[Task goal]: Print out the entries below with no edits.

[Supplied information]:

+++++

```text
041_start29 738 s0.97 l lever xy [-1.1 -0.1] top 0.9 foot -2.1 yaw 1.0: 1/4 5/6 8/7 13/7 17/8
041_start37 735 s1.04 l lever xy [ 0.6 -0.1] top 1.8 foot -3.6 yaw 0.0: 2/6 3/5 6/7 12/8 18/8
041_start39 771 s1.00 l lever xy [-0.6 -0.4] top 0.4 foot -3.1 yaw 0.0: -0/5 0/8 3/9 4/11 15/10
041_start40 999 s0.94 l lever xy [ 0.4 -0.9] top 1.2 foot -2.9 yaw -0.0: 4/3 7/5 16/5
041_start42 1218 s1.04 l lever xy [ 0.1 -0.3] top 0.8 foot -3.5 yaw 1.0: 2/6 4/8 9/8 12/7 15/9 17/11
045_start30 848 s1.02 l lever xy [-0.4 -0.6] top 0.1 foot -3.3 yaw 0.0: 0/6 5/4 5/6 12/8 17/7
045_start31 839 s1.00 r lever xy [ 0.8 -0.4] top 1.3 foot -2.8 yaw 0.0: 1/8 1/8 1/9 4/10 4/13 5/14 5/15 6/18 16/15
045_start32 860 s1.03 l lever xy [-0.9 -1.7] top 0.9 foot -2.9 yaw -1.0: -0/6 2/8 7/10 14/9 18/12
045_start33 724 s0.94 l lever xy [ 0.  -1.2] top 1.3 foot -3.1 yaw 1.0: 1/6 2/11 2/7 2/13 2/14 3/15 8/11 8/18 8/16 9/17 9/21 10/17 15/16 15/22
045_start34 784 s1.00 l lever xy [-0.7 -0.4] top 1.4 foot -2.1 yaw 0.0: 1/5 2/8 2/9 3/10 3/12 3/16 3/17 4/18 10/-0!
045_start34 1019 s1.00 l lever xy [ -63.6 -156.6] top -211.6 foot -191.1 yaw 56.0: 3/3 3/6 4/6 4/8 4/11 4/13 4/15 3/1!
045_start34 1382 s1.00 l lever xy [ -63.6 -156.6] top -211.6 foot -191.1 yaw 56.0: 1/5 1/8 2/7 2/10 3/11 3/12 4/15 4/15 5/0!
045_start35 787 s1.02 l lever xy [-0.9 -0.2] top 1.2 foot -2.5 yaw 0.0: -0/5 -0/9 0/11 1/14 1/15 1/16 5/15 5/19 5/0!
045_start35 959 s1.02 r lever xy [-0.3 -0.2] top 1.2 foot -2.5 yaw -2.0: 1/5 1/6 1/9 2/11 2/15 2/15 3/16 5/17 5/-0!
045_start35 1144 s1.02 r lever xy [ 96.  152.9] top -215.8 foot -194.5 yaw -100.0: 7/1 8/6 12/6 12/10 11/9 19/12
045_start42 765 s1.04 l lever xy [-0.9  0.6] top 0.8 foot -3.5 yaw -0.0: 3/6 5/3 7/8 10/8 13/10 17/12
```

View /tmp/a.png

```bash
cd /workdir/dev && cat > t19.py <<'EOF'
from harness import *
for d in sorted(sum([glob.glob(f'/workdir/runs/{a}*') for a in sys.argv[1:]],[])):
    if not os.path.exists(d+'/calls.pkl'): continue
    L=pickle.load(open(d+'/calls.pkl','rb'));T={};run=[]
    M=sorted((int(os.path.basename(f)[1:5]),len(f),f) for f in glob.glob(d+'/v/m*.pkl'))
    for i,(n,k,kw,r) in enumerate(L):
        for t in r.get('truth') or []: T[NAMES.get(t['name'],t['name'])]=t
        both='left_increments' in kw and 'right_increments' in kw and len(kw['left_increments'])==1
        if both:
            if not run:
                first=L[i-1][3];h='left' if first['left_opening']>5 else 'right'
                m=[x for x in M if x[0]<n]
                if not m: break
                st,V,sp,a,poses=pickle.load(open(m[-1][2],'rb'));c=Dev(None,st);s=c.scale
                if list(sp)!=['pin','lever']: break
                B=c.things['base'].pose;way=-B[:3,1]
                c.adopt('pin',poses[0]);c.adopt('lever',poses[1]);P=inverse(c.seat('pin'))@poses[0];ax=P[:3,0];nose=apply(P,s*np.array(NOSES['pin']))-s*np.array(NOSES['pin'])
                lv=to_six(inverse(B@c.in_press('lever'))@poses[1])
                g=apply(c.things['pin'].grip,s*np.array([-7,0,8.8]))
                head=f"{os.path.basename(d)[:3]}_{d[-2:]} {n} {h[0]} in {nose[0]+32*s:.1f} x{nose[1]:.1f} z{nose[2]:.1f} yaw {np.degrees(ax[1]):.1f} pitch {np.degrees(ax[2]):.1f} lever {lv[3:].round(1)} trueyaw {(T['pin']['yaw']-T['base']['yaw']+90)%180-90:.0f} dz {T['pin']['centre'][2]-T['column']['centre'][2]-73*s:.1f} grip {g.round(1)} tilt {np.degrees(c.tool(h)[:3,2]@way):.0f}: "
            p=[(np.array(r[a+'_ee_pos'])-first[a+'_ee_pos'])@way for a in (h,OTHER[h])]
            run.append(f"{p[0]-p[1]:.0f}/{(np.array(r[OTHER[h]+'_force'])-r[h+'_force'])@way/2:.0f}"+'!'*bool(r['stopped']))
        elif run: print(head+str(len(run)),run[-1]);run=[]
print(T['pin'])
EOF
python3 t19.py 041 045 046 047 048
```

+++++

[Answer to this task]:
```text
041_start29 738 s0.97 l lever xy [-1.1 -0.1] top 0.9 foot -2.1 yaw 1.0: 1/4 5/6 8/7 13/7 17/8
041_start37 735 s1.04 l lever xy [ 0.6 -0.1] top 1.8 foot -3.6 yaw 0.0: 2/6 3/5 6/7 12/8 18/8
041_start39 771 s1.00 l lever xy [-0.6 -0.4] top 0.4 foot -3.1 yaw 0.0: -0/5 0/8 3/9 4/11 15/10
041_start40 999 s0.94 l lever xy [ 0.4 -0.9] top 1.2 foot -2.9 yaw -0.0: 4/3 7/5 16/5
041_start42 1218 s1.04 l lever xy [ 0.1 -0.3] top 0.8 foot -3.5 yaw 1.0: 2/6 4/8 9/8 12/7 15/9 17/11
045_start30 848 s1.02 l lever xy [-0.4 -0.6] top 0.1 foot -3.3 yaw 0.0: 0/6 5/4 5/6 12/8 17/7
045_start31 839 s1.00 r lever xy [ 0.8 -0.4] top 1.3 foot -2.8 yaw 0.0: 1/8 1/8 1/9 4/10 4/13 5/14 5/15 6/18 16/15
045_start32 860 s1.03 l lever xy [-0.9 -1.7] top 0.9 foot -2.9 yaw -1.0: -0/6 2/8 7/10 14/9 18/12
045_start33 724 s0.94 l lever xy [ 0.  -1.2] top 1.3 foot -3.1 yaw 1.0: 1/6 2/11 2/7 2/13 2/14 3/15 8/11 8/18 8/16 9/17 9/21 10/17 15/16 15/22
045_start34 784 s1.00 l lever xy [-0.7 -0.4] top 1.4 foot -2.1 yaw 0.0: 1/5 2/8 2/9 3/10 3/12 3/16 3/17 4/18 10/-0!
045_start34 1019 s1.00 l lever xy [ -63.6 -156.6] top -211.6 foot -191.1 yaw 56.0: 3/3 3/6 4/6 4/8 4/11 4/13 4/15 3/1!
045_start34 1382 s1.00 l lever xy [ -63.6 -156.6] top -211.6 foot -191.1 yaw 56.0: 1/5 1/8 2/7 2/10 3/11 3/12 4/15 4/15 5/0!
045_start35 787 s1.02 l lever xy [-0.9 -0.2] top 1.2 foot -2.5 yaw 0.0: -0/5 -0/9 0/11 1/14 1/15 1/16 5/15 5/19 5/0!
045_start35 959 s1.02 r lever xy [-0.3 -0.2] top 1.2 foot -2.5 yaw -2.0: 1/5 1/6 1/9 2/11 2/15 2/15 3/16 5/17 5/-0!
045_start35 1144 s1.02 r lever xy [ 96.  152.9] top -215.8 foot -194.5 yaw -100.0: 7/1 8/6 12/6 12/10 11/9 19/12
045_start42 765 s1.04 l lever xy [-0.9  0.6] top 0.8 foot -3.5 yaw -0.0: 3/6 5/3 7/8 10/8 13/10 17/12
```

View /tmp/a.png

```bash
cd /workdir/dev && cat > t19.py <<'EOF'
from harness import *
for d in sorted(sum([glob.glob(f'/workdir/runs/{a}*') for a in sys.argv[1:]],[])):
    if not os.path.exists(d+'/calls.pkl'): continue
    L=pickle.load(open(d+'/calls.pkl','rb'));T={};run=[]
    M=sorted((int(os.path.basename(f)[1:5]),len(f),f) for f in glob.glob(d+'/v/m*.pkl'))
    for i,(n,k,kw,r) in enumerate(L):
        for t in r.get('truth') or []: T[NAMES.get(t['name'],t['name'])]=t
        both='left_increments' in kw and 'right_increments' in kw and len(kw['left_increments'])==1
        if both:
            if not run:
                first=L[i-1][3];h='left' if first['left_opening']>5 else 'right'
                m=[x for x in M if x[0]<n]
                if not m: break
                st,V,sp,a,poses=pickle.load(open(m[-1][2],'rb'));c=Dev(None,st);s=c.scale
                if list(sp)!=['pin','lever']: break
                B=c.things['base'].pose;way=-B[:3,1]
                c.adopt('pin',poses[0]);c.adopt('lever',poses[1]);P=inverse(c.seat('pin'))@poses[0];ax=P[:3,0];nose=apply(P,s*np.array(NOSES['pin']))-s*np.array(NOSES['pin'])
                lv=to_six(inverse(B@c.in_press('lever'))@poses[1])
                g=apply(c.things['pin'].grip,s*np.array([-7,0,8.8]))
                head=f"{os.path.basename(d)[:3]}_{d[-2:]} {n} {h[0]} in {nose[0]+32*s:.1f} x{nose[1]:.1f} z{nose[2]:.1f} yaw {np.degrees(ax[1]):.1f} pitch {np.degrees(ax[2]):.1f} lever {lv[3:].round(1)} trueyaw {(T['pin']['yaw']-T['base']['yaw']+90)%180-90:.0f} dz {T['pin']['centre'][2]-T['column']['centre'][2]-73*s:.1f} grip {g.round(1)} tilt {np.degrees(c.tool(h)[:3,2]@way):.0f}: "
            p=[(np.array(r[a+'_ee_pos'])-first[a+'_ee_pos'])@way for a in (h,OTHER[h])]
            run.append(f"{p[0]-p[1]:.0f}/{(np.array(r[OTHER[h]+'_force'])-r[h+'_force'])@way/2:.0f}"+'!'*bool(r['stopped']))
        elif run: print(head+str(len(run)),run[-1]);run=[]
print(T['pin'])
EOF
python3 t19.py 041 045 046 047 048
```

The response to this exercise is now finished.